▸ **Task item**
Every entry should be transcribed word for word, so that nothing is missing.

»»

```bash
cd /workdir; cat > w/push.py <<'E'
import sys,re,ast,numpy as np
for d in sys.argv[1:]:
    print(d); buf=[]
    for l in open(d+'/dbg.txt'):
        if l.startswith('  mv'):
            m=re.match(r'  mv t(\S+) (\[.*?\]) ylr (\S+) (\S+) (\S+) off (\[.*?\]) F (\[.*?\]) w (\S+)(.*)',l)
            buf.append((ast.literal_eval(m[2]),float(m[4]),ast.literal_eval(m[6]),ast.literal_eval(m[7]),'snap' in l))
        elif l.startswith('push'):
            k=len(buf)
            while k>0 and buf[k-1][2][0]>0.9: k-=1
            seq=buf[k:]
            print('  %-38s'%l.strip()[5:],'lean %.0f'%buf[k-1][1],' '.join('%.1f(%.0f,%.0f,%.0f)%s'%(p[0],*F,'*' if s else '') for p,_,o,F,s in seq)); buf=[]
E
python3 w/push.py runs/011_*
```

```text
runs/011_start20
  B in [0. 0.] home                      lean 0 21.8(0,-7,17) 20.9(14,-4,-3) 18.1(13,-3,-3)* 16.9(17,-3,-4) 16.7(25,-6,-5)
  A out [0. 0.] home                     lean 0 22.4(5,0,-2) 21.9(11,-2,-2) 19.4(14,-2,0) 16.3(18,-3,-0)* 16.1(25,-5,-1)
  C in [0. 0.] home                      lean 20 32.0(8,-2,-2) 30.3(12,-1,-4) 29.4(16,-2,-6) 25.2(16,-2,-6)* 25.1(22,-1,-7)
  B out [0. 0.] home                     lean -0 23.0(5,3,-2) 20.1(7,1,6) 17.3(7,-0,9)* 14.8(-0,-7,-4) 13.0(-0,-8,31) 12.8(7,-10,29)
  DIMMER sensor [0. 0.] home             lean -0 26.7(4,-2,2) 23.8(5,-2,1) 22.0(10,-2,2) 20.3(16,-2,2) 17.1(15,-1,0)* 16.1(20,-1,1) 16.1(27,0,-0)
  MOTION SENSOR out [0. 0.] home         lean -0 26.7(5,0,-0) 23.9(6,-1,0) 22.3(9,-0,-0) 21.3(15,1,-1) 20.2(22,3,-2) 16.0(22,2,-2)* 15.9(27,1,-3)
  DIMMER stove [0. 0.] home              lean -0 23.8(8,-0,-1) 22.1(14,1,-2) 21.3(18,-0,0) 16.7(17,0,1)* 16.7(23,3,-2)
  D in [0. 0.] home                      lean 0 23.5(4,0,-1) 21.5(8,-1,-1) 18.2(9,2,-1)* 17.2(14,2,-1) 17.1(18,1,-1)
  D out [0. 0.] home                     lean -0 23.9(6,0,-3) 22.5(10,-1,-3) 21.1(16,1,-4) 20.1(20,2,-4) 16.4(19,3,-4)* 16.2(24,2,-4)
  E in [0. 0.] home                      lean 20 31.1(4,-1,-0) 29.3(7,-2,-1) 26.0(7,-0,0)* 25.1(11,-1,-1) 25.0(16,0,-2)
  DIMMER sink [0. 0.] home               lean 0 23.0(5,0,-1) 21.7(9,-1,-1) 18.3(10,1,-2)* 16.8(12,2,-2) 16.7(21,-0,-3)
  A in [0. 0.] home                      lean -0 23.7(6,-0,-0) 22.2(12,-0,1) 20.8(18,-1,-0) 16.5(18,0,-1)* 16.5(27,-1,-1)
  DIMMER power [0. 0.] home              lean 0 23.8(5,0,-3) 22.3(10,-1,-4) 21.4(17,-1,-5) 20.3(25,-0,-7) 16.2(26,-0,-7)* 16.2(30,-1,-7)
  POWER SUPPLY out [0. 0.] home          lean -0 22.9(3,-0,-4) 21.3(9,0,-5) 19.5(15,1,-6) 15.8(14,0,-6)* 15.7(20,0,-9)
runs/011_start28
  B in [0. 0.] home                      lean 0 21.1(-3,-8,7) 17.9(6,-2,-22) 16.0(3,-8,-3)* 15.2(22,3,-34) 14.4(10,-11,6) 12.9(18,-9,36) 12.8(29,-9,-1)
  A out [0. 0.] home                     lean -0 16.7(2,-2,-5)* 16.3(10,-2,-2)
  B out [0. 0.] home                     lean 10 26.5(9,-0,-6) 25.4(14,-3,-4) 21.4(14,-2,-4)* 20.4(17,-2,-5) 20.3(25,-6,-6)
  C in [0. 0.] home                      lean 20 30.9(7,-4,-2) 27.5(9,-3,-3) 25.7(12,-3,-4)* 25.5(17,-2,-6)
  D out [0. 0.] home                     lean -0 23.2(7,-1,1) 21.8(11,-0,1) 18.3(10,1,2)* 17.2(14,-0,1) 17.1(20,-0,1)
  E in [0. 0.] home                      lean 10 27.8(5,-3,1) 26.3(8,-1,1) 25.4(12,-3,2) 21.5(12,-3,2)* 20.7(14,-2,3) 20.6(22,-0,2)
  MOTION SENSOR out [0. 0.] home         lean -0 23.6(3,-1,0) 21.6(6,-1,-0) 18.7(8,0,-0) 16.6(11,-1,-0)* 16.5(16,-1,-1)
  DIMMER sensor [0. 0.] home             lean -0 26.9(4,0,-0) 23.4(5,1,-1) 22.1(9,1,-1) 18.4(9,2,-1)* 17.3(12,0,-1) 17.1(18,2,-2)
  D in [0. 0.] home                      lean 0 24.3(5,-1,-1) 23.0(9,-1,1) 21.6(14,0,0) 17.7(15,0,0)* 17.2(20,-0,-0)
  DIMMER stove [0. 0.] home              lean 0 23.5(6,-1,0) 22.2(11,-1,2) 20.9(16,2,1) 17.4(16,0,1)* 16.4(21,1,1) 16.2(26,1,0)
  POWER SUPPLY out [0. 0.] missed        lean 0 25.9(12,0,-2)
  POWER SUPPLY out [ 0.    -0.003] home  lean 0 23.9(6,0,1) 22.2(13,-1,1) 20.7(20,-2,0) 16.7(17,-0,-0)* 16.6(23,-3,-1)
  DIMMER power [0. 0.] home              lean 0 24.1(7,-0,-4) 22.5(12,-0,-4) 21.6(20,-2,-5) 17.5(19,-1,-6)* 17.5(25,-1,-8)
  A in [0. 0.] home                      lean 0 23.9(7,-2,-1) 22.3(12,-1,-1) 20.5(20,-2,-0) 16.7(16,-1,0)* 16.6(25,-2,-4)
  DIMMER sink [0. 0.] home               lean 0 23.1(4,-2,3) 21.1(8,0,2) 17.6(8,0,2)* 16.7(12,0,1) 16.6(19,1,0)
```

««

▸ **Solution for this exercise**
```bash
cd /workdir; cat > w/push.py <<'E'
import sys,re,ast,numpy as np
for d in sys.argv[1:]:
    print(d); buf=[]
    for l in open(d+'/dbg.txt'):
        if l.startswith('  mv'):
            m=re.match(r'  mv t(\S+) (\[.*?\]) ylr (\S+) (\S+) (\S+) off (\[.*?\]) F (\[.*?\]) w (\S+)(.*)',l)
            buf.append((ast.literal_eval(m[2]),float(m[4]),ast.literal_eval(m[6]),ast.literal_eval(m[7]),'snap' in l))
        elif l.startswith('push'):
            k=len(buf)
            while k>0 and buf[k-1][2][0]>0.9: k-=1
            seq=buf[k:]
            print('  %-38s'%l.strip()[5:],'lean %.0f'%buf[k-1][1],' '.join('%.1f(%.0f,%.0f,%.0f)%s'%(p[0],*F,'*' if s else '') for p,_,o,F,s in seq)); buf=[]
E
python3 w/push.py runs/011_*
```

```text
runs/011_start20
  B in [0. 0.] home                      lean 0 21.8(0,-7,17) 20.9(14,-4,-3) 18.1(13,-3,-3)* 16.9(17,-3,-4) 16.7(25,-6,-5)
  A out [0. 0.] home                     lean 0 22.4(5,0,-2) 21.9(11,-2,-2) 19.4(14,-2,0) 16.3(18,-3,-0)* 16.1(25,-5,-1)
  C in [0. 0.] home                      lean 20 32.0(8,-2,-2) 30.3(12,-1,-4) 29.4(16,-2,-6) 25.2(16,-2,-6)* 25.1(22,-1,-7)
  B out [0. 0.] home                     lean -0 23.0(5,3,-2) 20.1(7,1,6) 17.3(7,-0,9)* 14.8(-0,-7,-4) 13.0(-0,-8,31) 12.8(7,-10,29)
  DIMMER sensor [0. 0.] home             lean -0 26.7(4,-2,2) 23.8(5,-2,1) 22.0(10,-2,2) 20.3(16,-2,2) 17.1(15,-1,0)* 16.1(20,-1,1) 16.1(27,0,-0)
  MOTION SENSOR out [0. 0.] home         lean -0 26.7(5,0,-0) 23.9(6,-1,0) 22.3(9,-0,-0) 21.3(15,1,-1) 20.2(22,3,-2) 16.0(22,2,-2)* 15.9(27,1,-3)
  DIMMER stove [0. 0.] home              lean -0 23.8(8,-0,-1) 22.1(14,1,-2) 21.3(18,-0,0) 16.7(17,0,1)* 16.7(23,3,-2)
  D in [0. 0.] home                      lean 0 23.5(4,0,-1) 21.5(8,-1,-1) 18.2(9,2,-1)* 17.2(14,2,-1) 17.1(18,1,-1)
  D out [0. 0.] home                     lean -0 23.9(6,0,-3) 22.5(10,-1,-3) 21.1(16,1,-4) 20.1(20,2,-4) 16.4(19,3,-4)* 16.2(24,2,-4)
  E in [0. 0.] home                      lean 20 31.1(4,-1,-0) 29.3(7,-2,-1) 26.0(7,-0,0)* 25.1(11,-1,-1) 25.0(16,0,-2)
  DIMMER sink [0. 0.] home               lean 0 23.0(5,0,-1) 21.7(9,-1,-1) 18.3(10,1,-2)* 16.8(12,2,-2) 16.7(21,-0,-3)
  A in [0. 0.] home                      lean -0 23.7(6,-0,-0) 22.2(12,-0,1) 20.8(18,-1,-0) 16.5(18,0,-1)* 16.5(27,-1,-1)
  DIMMER power [0. 0.] home              lean 0 23.8(5,0,-3) 22.3(10,-1,-4) 21.4(17,-1,-5) 20.3(25,-0,-7) 16.2(26,-0,-7)* 16.2(30,-1,-7)
  POWER SUPPLY out [0. 0.] home          lean -0 22.9(3,-0,-4) 21.3(9,0,-5) 19.5(15,1,-6) 15.8(14,0,-6)* 15.7(20,0,-9)
runs/011_start28
  B in [0. 0.] home                      lean 0 21.1(-3,-8,7) 17.9(6,-2,-22) 16.0(3,-8,-3)* 15.2(22,3,-34) 14.4(10,-11,6) 12.9(18,-9,36) 12.8(29,-9,-1)
  A out [0. 0.] home                     lean -0 16.7(2,-2,-5)* 16.3(10,-2,-2)
  B out [0. 0.] home                     lean 10 26.5(9,-0,-6) 25.4(14,-3,-4) 21.4(14,-2,-4)* 20.4(17,-2,-5) 20.3(25,-6,-6)
  C in [0. 0.] home                      lean 20 30.9(7,-4,-2) 27.5(9,-3,-3) 25.7(12,-3,-4)* 25.5(17,-2,-6)
  D out [0. 0.] home                     lean -0 23.2(7,-1,1) 21.8(11,-0,1) 18.3(10,1,2)* 17.2(14,-0,1) 17.1(20,-0,1)
  E in [0. 0.] home                      lean 10 27.8(5,-3,1) 26.3(8,-1,1) 25.4(12,-3,2) 21.5(12,-3,2)* 20.7(14,-2,3) 20.6(22,-0,2)
  MOTION SENSOR out [0. 0.] home         lean -0 23.6(3,-1,0) 21.6(6,-1,-0) 18.7(8,0,-0) 16.6(11,-1,-0)* 16.5(16,-1,-1)
  DIMMER sensor [0. 0.] home             lean -0 26.9(4,0,-0) 23.4(5,1,-1) 22.1(9,1,-1) 18.4(9,2,-1)* 17.3(12,0,-1) 17.1(18,2,-2)
  D in [0. 0.] home                      lean 0 24.3(5,-1,-1) 23.0(9,-1,1) 21.6(14,0,0) 17.7(15,0,0)* 17.2(20,-0,-0)
  DIMMER stove [0. 0.] home              lean 0 23.5(6,-1,0) 22.2(11,-1,2) 20.9(16,2,1) 17.4(16,0,1)* 16.4(21,1,1) 16.2(26,1,0)
  POWER SUPPLY out [0. 0.] missed        lean 0 25.9(12,0,-2)
  POWER SUPPLY out [ 0.    -0.003] home  lean 0 23.9(6,0,1) 22.2(13,-1,1) 20.7(20,-2,0) 16.7(17,-0,-0)* 16.6(23,-3,-1)
  DIMMER power [0. 0.] home              lean 0 24.1(7,-0,-4) 22.5(12,-0,-4) 21.6(20,-2,-5) 17.5(19,-1,-6)* 17.5(25,-1,-8)
  A in [0. 0.] home                      lean 0 23.9(7,-2,-1) 22.3(12,-1,-1) 20.5(20,-2,-0) 16.7(16,-1,0)* 16.6(25,-2,-4)
  DIMMER sink [0. 0.] home               lean 0 23.1(4,-2,3) 21.1(8,0,2) 17.6(8,0,2)* 16.7(12,0,1) 16.6(19,1,0)
```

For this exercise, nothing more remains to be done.